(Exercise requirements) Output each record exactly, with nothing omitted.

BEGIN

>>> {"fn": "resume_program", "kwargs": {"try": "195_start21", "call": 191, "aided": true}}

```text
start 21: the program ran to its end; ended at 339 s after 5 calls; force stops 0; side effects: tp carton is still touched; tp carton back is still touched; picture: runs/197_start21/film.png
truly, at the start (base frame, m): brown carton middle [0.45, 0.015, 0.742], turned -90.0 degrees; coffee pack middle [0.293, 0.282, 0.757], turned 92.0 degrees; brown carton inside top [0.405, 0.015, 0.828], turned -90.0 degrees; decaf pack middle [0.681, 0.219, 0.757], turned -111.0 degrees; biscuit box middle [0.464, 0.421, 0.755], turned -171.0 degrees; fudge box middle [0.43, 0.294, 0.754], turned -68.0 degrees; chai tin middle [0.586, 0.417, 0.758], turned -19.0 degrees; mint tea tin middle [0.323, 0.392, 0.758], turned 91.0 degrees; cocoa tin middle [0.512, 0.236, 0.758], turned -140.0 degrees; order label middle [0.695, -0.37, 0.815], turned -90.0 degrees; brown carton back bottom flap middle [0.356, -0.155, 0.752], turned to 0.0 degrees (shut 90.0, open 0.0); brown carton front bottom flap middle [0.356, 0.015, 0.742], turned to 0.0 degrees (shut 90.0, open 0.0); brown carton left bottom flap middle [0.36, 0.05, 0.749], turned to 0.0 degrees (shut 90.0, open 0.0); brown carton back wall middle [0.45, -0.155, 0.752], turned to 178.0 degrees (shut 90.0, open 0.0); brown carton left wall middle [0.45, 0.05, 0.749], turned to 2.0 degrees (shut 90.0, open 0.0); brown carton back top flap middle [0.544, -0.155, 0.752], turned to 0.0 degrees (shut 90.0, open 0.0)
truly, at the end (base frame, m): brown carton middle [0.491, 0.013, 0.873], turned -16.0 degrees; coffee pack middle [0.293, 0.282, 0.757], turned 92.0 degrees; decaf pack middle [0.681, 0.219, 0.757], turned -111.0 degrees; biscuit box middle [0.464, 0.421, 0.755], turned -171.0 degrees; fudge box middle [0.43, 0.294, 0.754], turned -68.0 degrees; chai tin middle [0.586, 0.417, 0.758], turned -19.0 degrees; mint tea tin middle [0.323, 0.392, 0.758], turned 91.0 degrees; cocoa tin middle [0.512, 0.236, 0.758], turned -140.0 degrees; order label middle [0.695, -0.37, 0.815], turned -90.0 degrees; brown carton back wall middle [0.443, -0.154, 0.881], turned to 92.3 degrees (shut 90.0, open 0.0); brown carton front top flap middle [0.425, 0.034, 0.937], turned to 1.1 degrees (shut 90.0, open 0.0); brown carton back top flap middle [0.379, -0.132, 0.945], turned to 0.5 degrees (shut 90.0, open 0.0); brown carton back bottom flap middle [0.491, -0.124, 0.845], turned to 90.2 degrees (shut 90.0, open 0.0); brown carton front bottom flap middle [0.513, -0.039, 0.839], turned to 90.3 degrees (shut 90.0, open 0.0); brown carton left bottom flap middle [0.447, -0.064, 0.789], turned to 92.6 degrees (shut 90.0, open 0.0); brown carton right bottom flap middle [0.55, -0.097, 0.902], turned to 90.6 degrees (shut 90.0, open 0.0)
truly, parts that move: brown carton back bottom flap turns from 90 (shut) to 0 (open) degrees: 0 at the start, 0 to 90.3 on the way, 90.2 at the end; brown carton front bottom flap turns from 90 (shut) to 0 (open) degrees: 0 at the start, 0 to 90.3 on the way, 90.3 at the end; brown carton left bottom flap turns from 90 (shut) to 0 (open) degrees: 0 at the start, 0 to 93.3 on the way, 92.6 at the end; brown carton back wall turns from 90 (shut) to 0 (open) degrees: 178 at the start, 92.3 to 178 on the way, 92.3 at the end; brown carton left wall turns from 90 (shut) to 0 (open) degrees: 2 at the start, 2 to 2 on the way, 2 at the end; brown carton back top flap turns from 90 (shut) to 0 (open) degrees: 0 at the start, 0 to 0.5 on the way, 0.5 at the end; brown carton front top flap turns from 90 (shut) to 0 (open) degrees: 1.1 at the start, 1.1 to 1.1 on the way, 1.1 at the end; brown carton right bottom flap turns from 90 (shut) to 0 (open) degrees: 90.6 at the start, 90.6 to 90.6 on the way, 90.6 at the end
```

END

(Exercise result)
>>> {"fn": "resume_program", "kwargs": {"try": "195_start21", "call": 191, "aided": true}}

```text
start 21: the program ran to its end; ended at 339 s after 5 calls; force stops 0; side effects: tp carton is still touched; tp carton back is still touched; picture: runs/197_start21/film.png
truly, at the start (base frame, m): brown carton middle [0.45, 0.015, 0.742], turned -90.0 degrees; coffee pack middle [0.293, 0.282, 0.757], turned 92.0 degrees; brown carton inside top [0.405, 0.015, 0.828], turned -90.0 degrees; decaf pack middle [0.681, 0.219, 0.757], turned -111.0 degrees; biscuit box middle [0.464, 0.421, 0.755], turned -171.0 degrees; fudge box middle [0.43, 0.294, 0.754], turned -68.0 degrees; chai tin middle [0.586, 0.417, 0.758], turned -19.0 degrees; mint tea tin middle [0.323, 0.392, 0.758], turned 91.0 degrees; cocoa tin middle [0.512, 0.236, 0.758], turned -140.0 degrees; order label middle [0.695, -0.37, 0.815], turned -90.0 degrees; brown carton back bottom flap middle [0.356, -0.155, 0.752], turned to 0.0 degrees (shut 90.0, open 0.0); brown carton front bottom flap middle [0.356, 0.015, 0.742], turned to 0.0 degrees (shut 90.0, open 0.0); brown carton left bottom flap middle [0.36, 0.05, 0.749], turned to 0.0 degrees (shut 90.0, open 0.0); brown carton back wall middle [0.45, -0.155, 0.752], turned to 178.0 degrees (shut 90.0, open 0.0); brown carton left wall middle [0.45, 0.05, 0.749], turned to 2.0 degrees (shut 90.0, open 0.0); brown carton back top flap middle [0.544, -0.155, 0.752], turned to 0.0 degrees (shut 90.0, open 0.0)
truly, at the end (base frame, m): brown carton middle [0.491, 0.013, 0.873], turned -16.0 degrees; coffee pack middle [0.293, 0.282, 0.757], turned 92.0 degrees; decaf pack middle [0.681, 0.219, 0.757], turned -111.0 degrees; biscuit box middle [0.464, 0.421, 0.755], turned -171.0 degrees; fudge box middle [0.43, 0.294, 0.754], turned -68.0 degrees; chai tin middle [0.586, 0.417, 0.758], turned -19.0 degrees; mint tea tin middle [0.323, 0.392, 0.758], turned 91.0 degrees; cocoa tin middle [0.512, 0.236, 0.758], turned -140.0 degrees; order label middle [0.695, -0.37, 0.815], turned -90.0 degrees; brown carton back wall middle [0.443, -0.154, 0.881], turned to 92.3 degrees (shut 90.0, open 0.0); brown carton front top flap middle [0.425, 0.034, 0.937], turned to 1.1 degrees (shut 90.0, open 0.0); brown carton back top flap middle [0.379, -0.132, 0.945], turned to 0.5 degrees (shut 90.0, open 0.0); brown carton back bottom flap middle [0.491, -0.124, 0.845], turned to 90.2 degrees (shut 90.0, open 0.0); brown carton front bottom flap middle [0.513, -0.039, 0.839], turned to 90.3 degrees (shut 90.0, open 0.0); brown carton left bottom flap middle [0.447, -0.064, 0.789], turned to 92.6 degrees (shut 90.0, open 0.0); brown carton right bottom flap middle [0.55, -0.097, 0.902], turned to 90.6 degrees (shut 90.0, open 0.0)
truly, parts that move: brown carton back bottom flap turns from 90 (shut) to 0 (open) degrees: 0 at the start, 0 to 90.3 on the way, 90.2 at the end; brown carton front bottom flap turns from 90 (shut) to 0 (open) degrees: 0 at the start, 0 to 90.3 on the way, 90.3 at the end; brown carton left bottom flap turns from 90 (shut) to 0 (open) degrees: 0 at the start, 0 to 93.3 on the way, 92.6 at the end; brown carton back wall turns from 90 (shut) to 0 (open) degrees: 178 at the start, 92.3 to 178 on the way, 92.3 at the end; brown carton left wall turns from 90 (shut) to 0 (open) degrees: 2 at the start, 2 to 2 on the way, 2 at the end; brown carton back top flap turns from 90 (shut) to 0 (open) degrees: 0 at the start, 0 to 0.5 on the way, 0.5 at the end; brown carton front top flap turns from 90 (shut) to 0 (open) degrees: 1.1 at the start, 1.1 to 1.1 on the way, 1.1 at the end; brown carton right bottom flap turns from 90 (shut) to 0 (open) degrees: 90.6 at the start, 90.6 to 90.6 on the way, 90.6 at the end
```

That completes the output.